Короткий адрес: https://sciup.org/146281350

IDR: 146281350

Текст научной статьи Путешествие В.Л. Дедлова (Кигна) как опыт самоидентификации

В. Л. Дедлов (настоящая фамилия Кигн) – публицист, прозаик, критик. Произведения Дедлова печатались в журналах «Русское богатство», «Наблюдатель», «Дело», «Нива», «Книжки “Недели”». С 1882 года являлся одним из ведущих сотрудников «Недели». П. А. Россиев дает Дедлову следующую характеристику: «Литература, произведения искусства и скитания по белу свету были три его страсти» [3, с. 422].

Сборник путевых заметок «Приключения и впечатления в Италии и Египте. Заметки о Турции» В. Л. Дедлова вышел в 1888 году. Книга посвящена полугодовому путешествию по перечисленным странам в период с ноября 1886 по май 1887 года. Изначально письма печатались под заглавием «Издалека» в основном в «Неделе». Затем письма были дополнены и изданы под одной обложкой.

Фактография очерков, выдержанных в публицистическом стиле, позволяет читателю странствовать по ландшафтам мировой истории, а аналитические выкладки дают представление о новейших событиях. Иногда автор указывает точные даты.

В отличие от многих современников – литераторов данного периода, описывающих реальные путешествия, Дедлов старается показать мир через призму объективного анализа, где эмоциональной составляющей уделяется немного места. Специфика страны – это ее история, политика, традиции, уровень жизни населения, модель поведения и т. п.

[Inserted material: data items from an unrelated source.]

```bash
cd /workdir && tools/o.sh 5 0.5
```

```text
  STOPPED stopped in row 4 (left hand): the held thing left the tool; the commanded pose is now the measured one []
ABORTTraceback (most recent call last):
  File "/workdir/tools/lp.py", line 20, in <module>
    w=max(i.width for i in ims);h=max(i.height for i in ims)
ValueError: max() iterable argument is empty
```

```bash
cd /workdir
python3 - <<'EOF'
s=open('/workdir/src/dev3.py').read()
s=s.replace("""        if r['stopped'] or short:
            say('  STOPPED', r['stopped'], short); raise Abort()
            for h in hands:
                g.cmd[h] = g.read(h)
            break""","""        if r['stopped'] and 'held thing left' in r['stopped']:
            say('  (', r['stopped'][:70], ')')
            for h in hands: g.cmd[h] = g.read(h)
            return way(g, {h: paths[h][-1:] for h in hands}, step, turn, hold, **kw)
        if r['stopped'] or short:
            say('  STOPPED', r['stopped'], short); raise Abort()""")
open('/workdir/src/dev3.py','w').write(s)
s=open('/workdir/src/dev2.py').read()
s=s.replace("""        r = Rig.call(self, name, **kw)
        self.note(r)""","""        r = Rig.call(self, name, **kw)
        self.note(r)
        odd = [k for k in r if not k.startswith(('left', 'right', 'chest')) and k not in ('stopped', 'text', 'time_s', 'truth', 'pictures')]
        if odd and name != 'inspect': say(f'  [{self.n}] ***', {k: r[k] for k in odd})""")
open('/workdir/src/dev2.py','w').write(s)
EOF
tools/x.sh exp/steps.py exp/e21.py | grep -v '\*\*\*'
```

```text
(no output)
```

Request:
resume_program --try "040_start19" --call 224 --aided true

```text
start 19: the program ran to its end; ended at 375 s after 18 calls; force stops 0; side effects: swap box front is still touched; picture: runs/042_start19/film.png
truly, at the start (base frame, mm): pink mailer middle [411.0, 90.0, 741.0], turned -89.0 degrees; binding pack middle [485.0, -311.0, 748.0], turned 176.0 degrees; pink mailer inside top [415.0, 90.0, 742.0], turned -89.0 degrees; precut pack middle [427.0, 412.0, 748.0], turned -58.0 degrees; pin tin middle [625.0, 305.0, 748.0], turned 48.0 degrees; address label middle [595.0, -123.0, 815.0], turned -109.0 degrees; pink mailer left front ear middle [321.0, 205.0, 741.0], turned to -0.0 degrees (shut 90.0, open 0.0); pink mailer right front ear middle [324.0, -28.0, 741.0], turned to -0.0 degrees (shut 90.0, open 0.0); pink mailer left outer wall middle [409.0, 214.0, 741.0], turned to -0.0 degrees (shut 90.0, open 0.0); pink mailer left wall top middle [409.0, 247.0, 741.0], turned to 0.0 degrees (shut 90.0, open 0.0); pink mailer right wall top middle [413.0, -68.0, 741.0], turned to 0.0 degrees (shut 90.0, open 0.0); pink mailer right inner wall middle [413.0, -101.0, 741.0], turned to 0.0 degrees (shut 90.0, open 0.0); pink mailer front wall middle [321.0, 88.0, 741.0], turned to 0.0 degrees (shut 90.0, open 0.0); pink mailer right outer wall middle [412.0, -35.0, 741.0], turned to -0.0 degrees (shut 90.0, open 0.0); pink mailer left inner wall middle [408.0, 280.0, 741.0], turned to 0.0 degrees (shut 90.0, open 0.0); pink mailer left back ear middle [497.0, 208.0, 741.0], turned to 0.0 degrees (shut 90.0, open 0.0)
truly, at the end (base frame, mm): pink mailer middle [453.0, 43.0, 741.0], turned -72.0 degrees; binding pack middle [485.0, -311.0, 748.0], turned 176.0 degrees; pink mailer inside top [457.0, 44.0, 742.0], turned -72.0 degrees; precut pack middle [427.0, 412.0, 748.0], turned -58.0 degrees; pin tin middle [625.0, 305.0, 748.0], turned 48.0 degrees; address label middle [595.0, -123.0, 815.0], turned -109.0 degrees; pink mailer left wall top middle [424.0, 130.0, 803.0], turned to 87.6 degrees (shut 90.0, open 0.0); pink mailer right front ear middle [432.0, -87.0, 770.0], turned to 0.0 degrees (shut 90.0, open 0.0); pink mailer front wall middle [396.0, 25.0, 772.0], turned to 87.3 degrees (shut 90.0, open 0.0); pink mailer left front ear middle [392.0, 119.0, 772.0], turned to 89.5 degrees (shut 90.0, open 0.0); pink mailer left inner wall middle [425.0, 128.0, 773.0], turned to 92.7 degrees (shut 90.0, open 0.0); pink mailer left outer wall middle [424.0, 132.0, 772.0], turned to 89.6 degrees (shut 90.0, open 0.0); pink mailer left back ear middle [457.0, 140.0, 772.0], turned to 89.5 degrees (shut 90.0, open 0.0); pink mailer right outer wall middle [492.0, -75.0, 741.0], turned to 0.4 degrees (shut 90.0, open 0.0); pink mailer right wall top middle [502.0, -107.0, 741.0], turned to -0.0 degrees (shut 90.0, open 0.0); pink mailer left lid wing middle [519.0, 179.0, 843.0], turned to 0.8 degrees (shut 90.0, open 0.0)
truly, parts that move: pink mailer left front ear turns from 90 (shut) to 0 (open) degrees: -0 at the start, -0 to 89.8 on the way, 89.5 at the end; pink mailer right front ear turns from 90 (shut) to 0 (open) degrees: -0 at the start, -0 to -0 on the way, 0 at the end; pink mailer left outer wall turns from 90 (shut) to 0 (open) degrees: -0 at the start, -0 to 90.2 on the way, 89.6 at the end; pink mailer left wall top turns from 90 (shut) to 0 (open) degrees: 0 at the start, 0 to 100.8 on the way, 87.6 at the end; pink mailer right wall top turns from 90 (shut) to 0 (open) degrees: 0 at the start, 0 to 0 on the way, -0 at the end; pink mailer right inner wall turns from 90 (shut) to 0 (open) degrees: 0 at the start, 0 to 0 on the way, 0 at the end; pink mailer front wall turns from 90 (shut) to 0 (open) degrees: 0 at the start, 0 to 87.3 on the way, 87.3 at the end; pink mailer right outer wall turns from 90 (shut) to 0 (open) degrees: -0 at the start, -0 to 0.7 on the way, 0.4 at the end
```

Сборник состоит из трех очерков, каждый из которых делится на главы, носящие название крупного «округа», например: «Северная Италия», «Средняя Италия», «Вверх по Нилу» и т. д. Внутри глав есть разделы, носящие названия городов, а иногда отражающие важные для путешественника элементы и события, например: «Новые итальянские знакомства», «Русские художники», «Первые впечатле- ния», «Воющие дервиши» и т. д. Несмотря на свойственную запискам и заметкам фрагментарность и визуальное разделение, переходы от одного локуса к другому в повествовании совершаются плавно. При этом путешествие динамично, метафоричность образов и выборочное тонкое описание деталей позволяют погрузиться в незнакомый мир. Россия упоминается очень часто, так же часто происходят встречи с русскими: «А насколько начинаешь тосковать и по России и по всему русскому за границей, можно судить по госпоже М. В России она говорит, и ей легче говорить по-французски; за границей и она, и ее общество ведут беседу не иначе, как по-русски» [Там же, с. 127]. В данном случае можно говорить о языке как средстве самоопределения.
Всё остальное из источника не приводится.